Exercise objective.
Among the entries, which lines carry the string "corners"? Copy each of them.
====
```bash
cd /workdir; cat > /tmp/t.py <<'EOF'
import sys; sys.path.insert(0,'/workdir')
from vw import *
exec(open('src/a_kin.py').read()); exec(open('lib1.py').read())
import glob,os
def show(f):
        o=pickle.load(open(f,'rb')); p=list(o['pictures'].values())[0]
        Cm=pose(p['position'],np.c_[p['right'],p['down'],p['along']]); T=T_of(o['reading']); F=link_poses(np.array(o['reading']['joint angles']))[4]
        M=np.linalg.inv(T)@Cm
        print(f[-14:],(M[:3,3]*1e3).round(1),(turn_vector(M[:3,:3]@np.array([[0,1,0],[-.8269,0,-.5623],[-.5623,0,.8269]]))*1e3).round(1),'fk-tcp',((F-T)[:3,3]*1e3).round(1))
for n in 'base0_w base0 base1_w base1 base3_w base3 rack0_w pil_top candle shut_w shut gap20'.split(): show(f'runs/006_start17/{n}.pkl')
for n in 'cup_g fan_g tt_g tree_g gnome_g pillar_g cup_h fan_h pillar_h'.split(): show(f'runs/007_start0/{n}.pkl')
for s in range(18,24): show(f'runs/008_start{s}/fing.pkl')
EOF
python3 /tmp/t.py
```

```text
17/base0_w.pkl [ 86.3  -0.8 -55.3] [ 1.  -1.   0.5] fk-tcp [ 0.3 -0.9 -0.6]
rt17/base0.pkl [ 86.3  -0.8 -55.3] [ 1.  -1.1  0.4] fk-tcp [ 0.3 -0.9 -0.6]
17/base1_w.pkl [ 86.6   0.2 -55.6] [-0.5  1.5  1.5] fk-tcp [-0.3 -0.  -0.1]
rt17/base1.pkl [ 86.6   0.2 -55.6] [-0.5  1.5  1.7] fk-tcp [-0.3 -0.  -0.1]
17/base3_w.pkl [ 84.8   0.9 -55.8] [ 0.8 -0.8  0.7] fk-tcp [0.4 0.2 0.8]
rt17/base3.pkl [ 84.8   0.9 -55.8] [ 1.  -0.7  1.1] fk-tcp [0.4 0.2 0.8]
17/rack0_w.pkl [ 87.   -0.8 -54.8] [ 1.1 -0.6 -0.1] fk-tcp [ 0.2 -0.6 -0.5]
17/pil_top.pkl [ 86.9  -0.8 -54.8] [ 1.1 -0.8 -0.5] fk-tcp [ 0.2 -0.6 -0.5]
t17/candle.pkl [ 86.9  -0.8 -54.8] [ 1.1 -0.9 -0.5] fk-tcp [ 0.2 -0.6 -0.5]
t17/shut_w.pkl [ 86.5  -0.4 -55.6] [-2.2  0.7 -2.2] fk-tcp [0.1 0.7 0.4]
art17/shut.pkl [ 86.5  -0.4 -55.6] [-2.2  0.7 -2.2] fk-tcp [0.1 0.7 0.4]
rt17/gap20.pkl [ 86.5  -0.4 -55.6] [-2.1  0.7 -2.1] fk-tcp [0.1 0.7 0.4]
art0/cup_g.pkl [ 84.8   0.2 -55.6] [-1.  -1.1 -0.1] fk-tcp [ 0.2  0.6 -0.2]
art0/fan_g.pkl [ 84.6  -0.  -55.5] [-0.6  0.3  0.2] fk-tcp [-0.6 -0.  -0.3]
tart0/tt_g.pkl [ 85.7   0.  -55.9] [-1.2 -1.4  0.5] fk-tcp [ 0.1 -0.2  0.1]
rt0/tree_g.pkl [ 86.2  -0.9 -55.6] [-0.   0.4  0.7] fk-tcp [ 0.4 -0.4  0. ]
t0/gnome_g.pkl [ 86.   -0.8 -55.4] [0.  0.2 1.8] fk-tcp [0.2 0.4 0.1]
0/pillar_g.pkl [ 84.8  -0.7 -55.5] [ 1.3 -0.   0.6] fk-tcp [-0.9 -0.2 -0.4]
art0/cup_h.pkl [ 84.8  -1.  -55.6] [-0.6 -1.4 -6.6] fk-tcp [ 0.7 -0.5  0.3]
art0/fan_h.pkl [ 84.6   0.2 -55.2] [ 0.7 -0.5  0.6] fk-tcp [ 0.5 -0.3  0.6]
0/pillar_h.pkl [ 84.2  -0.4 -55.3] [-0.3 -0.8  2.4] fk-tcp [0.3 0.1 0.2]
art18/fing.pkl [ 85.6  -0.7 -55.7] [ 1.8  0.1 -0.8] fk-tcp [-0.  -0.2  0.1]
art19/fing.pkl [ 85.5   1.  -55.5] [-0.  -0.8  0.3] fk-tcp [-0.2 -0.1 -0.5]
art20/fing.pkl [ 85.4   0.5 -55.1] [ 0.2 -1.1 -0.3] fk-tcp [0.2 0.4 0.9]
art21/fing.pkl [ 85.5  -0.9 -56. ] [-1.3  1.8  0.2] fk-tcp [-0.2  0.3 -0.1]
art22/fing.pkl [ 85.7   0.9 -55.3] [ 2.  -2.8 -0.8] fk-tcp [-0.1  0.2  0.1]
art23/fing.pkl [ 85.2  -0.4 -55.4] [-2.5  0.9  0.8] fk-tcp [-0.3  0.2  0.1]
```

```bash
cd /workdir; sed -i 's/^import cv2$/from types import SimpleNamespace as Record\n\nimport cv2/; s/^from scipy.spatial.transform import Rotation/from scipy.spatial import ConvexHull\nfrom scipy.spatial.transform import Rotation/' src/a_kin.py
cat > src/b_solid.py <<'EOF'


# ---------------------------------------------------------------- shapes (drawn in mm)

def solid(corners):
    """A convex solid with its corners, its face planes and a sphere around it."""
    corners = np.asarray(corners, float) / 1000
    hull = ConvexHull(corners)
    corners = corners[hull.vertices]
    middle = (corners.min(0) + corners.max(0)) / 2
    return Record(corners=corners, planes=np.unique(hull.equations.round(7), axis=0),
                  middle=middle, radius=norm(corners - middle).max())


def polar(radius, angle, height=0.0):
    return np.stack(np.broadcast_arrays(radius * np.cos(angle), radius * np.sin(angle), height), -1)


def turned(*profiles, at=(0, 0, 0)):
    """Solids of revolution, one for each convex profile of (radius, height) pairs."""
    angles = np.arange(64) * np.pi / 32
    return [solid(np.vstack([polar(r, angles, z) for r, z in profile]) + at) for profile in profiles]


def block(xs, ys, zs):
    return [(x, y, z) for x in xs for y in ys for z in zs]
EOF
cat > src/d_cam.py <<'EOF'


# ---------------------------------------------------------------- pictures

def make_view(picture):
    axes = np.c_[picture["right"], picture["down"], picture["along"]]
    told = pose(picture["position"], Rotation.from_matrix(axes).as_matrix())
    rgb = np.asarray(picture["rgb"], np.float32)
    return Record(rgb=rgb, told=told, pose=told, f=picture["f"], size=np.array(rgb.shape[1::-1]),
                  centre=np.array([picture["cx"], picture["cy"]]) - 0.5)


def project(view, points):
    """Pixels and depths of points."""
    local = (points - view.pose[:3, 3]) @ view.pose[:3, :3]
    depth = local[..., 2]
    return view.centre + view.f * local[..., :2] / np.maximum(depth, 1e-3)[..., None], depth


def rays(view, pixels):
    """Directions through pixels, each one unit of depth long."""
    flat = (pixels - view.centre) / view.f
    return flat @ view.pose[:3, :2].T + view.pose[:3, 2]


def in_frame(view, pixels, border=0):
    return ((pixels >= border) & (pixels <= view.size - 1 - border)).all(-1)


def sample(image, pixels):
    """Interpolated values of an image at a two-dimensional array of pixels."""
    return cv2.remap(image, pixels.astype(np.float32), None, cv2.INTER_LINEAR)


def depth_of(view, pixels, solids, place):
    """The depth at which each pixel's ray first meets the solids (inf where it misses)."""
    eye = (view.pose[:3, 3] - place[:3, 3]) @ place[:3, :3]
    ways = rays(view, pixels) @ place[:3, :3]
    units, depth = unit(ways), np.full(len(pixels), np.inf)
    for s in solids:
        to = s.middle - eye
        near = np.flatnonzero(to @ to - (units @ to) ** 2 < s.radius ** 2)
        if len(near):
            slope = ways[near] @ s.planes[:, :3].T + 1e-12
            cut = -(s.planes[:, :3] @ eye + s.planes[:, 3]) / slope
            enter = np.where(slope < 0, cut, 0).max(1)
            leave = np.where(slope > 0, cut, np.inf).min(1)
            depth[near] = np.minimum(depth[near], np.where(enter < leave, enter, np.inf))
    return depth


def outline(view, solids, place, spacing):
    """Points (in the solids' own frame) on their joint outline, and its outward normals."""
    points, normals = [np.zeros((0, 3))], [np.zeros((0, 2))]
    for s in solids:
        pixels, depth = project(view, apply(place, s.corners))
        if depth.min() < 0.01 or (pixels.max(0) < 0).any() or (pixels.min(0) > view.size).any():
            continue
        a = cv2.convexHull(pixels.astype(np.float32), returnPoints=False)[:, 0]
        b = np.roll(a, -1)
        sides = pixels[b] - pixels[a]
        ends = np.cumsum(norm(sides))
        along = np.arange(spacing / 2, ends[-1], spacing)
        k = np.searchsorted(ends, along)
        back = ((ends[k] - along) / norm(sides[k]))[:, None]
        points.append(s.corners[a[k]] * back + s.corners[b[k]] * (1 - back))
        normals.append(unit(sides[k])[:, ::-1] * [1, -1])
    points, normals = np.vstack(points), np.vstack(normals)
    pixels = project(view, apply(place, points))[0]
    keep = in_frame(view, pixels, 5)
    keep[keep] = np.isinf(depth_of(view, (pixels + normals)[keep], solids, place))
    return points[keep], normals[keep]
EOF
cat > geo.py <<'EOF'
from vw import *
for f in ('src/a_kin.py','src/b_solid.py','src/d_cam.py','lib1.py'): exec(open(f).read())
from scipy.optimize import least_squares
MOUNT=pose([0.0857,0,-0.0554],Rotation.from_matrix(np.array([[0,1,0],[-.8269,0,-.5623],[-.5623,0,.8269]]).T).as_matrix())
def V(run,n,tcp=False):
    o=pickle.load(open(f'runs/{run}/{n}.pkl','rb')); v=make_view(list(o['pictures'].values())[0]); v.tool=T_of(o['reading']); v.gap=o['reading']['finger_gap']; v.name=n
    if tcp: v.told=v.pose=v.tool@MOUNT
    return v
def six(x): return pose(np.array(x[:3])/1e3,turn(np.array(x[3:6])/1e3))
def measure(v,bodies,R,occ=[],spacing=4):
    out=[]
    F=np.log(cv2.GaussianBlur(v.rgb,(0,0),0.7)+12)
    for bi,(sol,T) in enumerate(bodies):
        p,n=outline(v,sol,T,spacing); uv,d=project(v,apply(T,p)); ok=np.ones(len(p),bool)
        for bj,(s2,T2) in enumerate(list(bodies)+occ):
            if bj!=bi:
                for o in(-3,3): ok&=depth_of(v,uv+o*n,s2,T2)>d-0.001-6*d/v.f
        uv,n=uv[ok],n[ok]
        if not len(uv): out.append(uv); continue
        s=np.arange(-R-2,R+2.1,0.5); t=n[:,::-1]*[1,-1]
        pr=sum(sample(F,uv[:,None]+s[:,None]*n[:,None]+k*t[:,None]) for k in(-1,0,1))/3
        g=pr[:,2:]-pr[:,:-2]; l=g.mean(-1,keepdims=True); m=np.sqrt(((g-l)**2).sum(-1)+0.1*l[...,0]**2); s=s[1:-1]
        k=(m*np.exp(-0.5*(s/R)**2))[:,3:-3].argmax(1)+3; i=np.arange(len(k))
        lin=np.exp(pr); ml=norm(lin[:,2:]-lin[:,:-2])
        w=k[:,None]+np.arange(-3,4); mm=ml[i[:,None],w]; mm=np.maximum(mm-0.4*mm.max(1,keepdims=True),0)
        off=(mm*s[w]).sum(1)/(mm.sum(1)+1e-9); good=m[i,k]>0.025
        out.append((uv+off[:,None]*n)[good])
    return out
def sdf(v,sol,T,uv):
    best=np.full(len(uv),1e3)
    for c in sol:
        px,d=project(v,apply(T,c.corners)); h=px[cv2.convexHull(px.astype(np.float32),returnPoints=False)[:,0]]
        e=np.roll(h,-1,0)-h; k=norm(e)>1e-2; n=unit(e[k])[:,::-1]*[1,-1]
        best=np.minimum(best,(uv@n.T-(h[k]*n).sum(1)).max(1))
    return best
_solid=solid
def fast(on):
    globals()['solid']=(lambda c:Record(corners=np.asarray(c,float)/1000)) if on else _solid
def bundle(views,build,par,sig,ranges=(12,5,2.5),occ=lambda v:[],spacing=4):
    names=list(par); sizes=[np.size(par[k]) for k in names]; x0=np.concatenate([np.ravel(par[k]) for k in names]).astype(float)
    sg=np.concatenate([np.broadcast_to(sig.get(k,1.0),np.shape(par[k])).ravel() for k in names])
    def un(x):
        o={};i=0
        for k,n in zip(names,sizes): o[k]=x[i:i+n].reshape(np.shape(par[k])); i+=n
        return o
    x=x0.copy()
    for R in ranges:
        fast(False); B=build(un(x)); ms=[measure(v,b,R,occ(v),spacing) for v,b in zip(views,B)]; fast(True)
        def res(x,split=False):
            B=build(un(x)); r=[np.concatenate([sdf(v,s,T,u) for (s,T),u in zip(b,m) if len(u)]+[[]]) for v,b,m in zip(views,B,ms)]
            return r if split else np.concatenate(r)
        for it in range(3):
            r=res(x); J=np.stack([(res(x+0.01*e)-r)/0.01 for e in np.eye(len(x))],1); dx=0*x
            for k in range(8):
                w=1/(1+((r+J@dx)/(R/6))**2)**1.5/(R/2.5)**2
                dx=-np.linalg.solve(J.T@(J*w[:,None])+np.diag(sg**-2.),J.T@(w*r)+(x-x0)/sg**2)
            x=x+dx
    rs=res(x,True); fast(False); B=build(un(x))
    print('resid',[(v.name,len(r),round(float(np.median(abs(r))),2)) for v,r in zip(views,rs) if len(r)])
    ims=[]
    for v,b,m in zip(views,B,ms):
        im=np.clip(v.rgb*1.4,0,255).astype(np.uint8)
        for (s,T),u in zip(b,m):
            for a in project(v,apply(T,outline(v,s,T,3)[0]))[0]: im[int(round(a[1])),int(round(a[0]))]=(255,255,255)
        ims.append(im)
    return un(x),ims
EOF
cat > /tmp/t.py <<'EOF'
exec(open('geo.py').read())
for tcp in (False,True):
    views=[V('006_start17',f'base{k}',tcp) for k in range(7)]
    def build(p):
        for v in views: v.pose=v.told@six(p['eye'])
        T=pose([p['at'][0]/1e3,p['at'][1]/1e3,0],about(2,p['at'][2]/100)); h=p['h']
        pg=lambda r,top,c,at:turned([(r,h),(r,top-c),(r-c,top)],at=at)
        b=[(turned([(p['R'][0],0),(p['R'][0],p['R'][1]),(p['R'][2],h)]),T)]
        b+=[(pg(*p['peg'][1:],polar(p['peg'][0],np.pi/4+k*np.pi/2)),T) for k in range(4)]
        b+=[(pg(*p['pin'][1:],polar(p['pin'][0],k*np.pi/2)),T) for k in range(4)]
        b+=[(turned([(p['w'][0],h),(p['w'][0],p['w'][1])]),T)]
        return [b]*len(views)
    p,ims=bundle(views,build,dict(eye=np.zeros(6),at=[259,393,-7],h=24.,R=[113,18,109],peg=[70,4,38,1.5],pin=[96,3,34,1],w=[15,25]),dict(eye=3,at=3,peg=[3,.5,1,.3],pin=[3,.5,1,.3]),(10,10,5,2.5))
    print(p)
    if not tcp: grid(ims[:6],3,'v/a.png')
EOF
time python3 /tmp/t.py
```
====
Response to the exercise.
def solid(corners):
    """A convex solid with its corners, its face planes and a sphere around it."""
    corners = np.asarray(corners, float) / 1000
    hull = ConvexHull(corners)
    corners = corners[hull.vertices]
    middle = (corners.min(0) + corners.max(0)) / 2
    return Record(corners=corners, planes=np.unique(hull.equations.round(7), axis=0),
                  middle=middle, radius=norm(corners - middle).max())
        pixels, depth = project(view, apply(place, s.corners))
        points.append(s.corners[a[k]] * back + s.corners[b[k]] * (1 - back))
        px,d=project(v,apply(T,c.corners)); h=px[cv2.convexHull(px.astype(np.float32),returnPoints=False)[:,0]]
    globals()['solid']=(lambda c:Record(corners=np.asarray(c,float)/1000)) if on else _solid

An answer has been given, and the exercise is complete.